Bei der Jugendfeuerwehr in Remscheid-Hasten hat Jutta Velte an einer Löschübung teilgenommen. Während des Besuchs berichteten ihr die Jugendlichen mit Begeisterung von ihrer Ausbildung bei der Feuerwehr, dem Sport, den Theoriestunden und gemeinsamen Treffen mit anderen Jugendfeuerwehren.

„Auch für die Feuerwehr ist das Engagement der Kinder und Jugendlichen sehr wichtig. Es ist schön mit anzusehen, wie viel Spaß es Mitgliedern der Jugendfeuerwehr macht sich einzubringen und für ihr Leben zu lernen.“

Hans Christian Markert hat sich mit Vertreter*innen des Stadtjugendringes in Grevenbroich ausgetauscht.

„Mein Treffen mit den engagierten jungen Menschen war klasse. Wir haben uns gemeinsam vorgenommen, zum Beispiel ein Ausbildungs-Speed-Dating zu veranstalten und eine Immobilie für ein 'Haus der Jugend' zu suchen.“

Karin Schmitt-Promny hat eine Aktion des BDKJ in Alsdorf besucht.

"Zurzeit tourt das Kunstwerkstattmobil unter dem Motto "Deine Botschaft an die Welt" durch die Städteregion Aachen. Mit dieser Aktion möchte der BDKJ Aachen den Jugendlichen eine Bühne für Ihre persönlichen Botschaften bereiten. Die Jugendlichen gaben ihren Gedanken Ausdruck durch selbst vorgetragene Texte, Lieder, Tänze, Performances, Pantomimen oder Theater. Die Botschaften der Jugendlichen waren engagiert und haben mich berührt. Sie appellierten auf sehr vielfältige Art und Weise an die uneingeschränkte Solidarität mit Hilfsbedürftigen und der Teilhabe von jungen Menschen.“

Matthi Bolte hat sich mit Vertreter*innen des Jugendrotkreuzes und des Bielefelder Jugendrings getroffen.

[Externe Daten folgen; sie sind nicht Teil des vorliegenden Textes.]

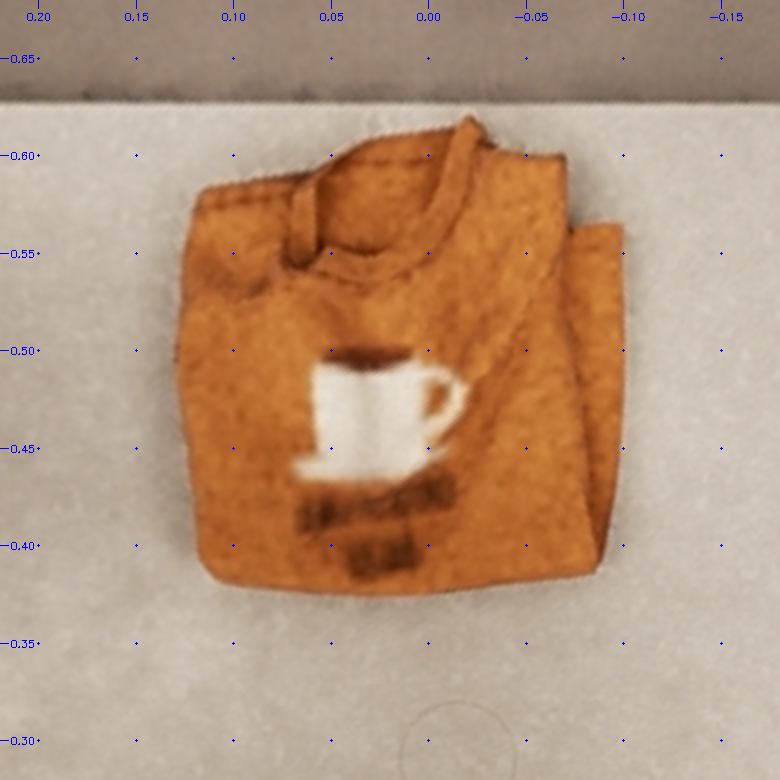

„Das Jugendrotkreuz erfüllt eine wichtige gesellschaftliche Aufgabe, weil es Kinder und Jugendliche an Themen wie Erste Hilfe (z.B. beim Schulsanitätsdienst) und Unterstützung für Geflüchtete heranführt. Wir haben lange darüber gesprochen, wie Politik dieses ehrenamtliche Engagement besser unterstützen kann. Insgesamt nehme ich aus dem Termin mit, dass wir auf einem guten Weg sind, aber auch noch einiges tun müssen, um politische und gesellschaftliche Beteiligung für junge Menschen in NRW zu verwirklichen. Das ist eine Aufgabe, der wir Grüne uns gerne stellen!“



Sigrid Beer
besuchte die Evangelische Jugend im Kirchenkreis Paderborn. Dort wurde sie unter anderem über die erfolgte Neustrukturierung der Arbeit informiert. Wie die Zugänge zur evangelischen Jugendarbeit heute gestaltet sind, war für Sigrid Beer besonders spannend, da sie gut 20 Jahre selbst sowohl ehren- wie hauptamtlich in der kirchlichen Jugendarbeit im Kirchenkreis tätig war. Eine zentrale Veranstaltung ist die Jugendvollversammlung, die zweimal im Jahr im Kirchenkreis stattfindet. Bis zu 100 Jugendliche beschäftigen sich mit einem Schwerpunkthema wie zum Beispiel Rechtsextremismus bei der Tagung auf der Wewelsburg im Frühjahr 2016. Ein weiterer Schwerpunkt sind Kinderangebote wie z.B. die Stadtranderholung in den Ferien.

„Das sichtbare Engagement für Menschenwürde und Menschenrechte, den sozialen Zusammenhalt und die demokratischen Grundwerte ist gerade jetzt immens wichtig“, betont Sigrid Beer. Persönliche und gesellschaftliche Zukunftsfragen wie auch die Bewahrung der Schöpfung motivieren junge Menschen, sich politisch einzumischen. „Dass die Ev. Jugendarbeit auch den Stadtjugendrat unterstützt, begrüße ich sehr“, und so verbindet Sigrid Beer ihren Besuch mit einer Einladung nach Düsseldorf in den Landtag, um sich dort über die Anforderungen von Jugendlichen an die Politik auseinanderzusetzen.